P. 12. the sharpness of the satire is said to have stung the man so severely, that he never forgave it.] I take this opportunity to avow my disbelief that Shakspeare was the author of Mr. Combe's Epitaph, or that it was written by any other person at the request of that gentleman. If Betterton the player did really visit Warwickshire for the sake of collecting anecdotes relative to our author, perhaps he was too easily satisfied with such as fell in his way, without making any rigid search into their authenticity.

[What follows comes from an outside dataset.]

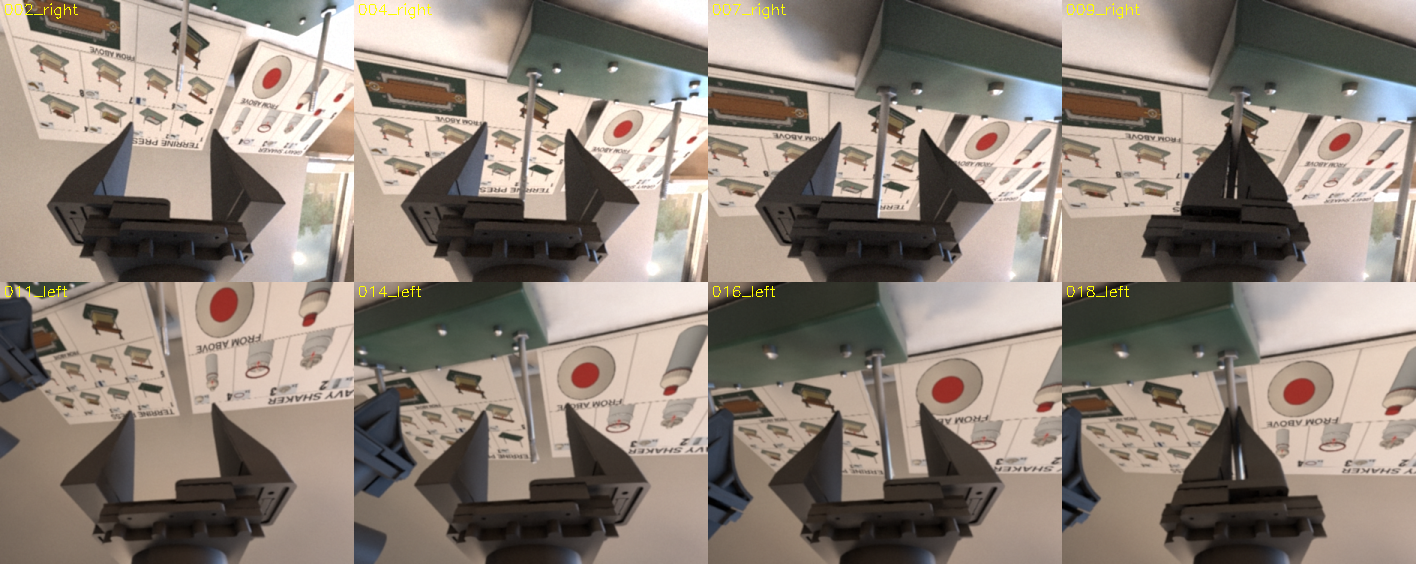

I may add, that a usurer's solicitude to know what would be reported of him when he was dead, is not a very probable circumstance; neither was Shakspeare of a disposition to compose an invective, at once so bitter and uncharitable, during a pleasant conversation among the common friends of himself and a gentleman, with whose family he lived in such friendship, that at his death he bequeathed his sword to Mr. Thomas Combe as a legacy. A miser's monument indeed, constructed during his life-time, might be regarded as a challenge to satire; and we cannot wonder that anonymous lampoons should have been affixed to the marble designed to convey the character of such a being to posterity.-I hope I may be excused for this attempt to vindicate Shakspeare from the imputation of having poisoned the hour of confidence and festivity, by producing the severest of all censures on one of his company. I am unwilling, in short, to think he could so wantonly and so publickly have expressed his doubts concerning the salvation of one of his fellow-creatures. STEEVENS.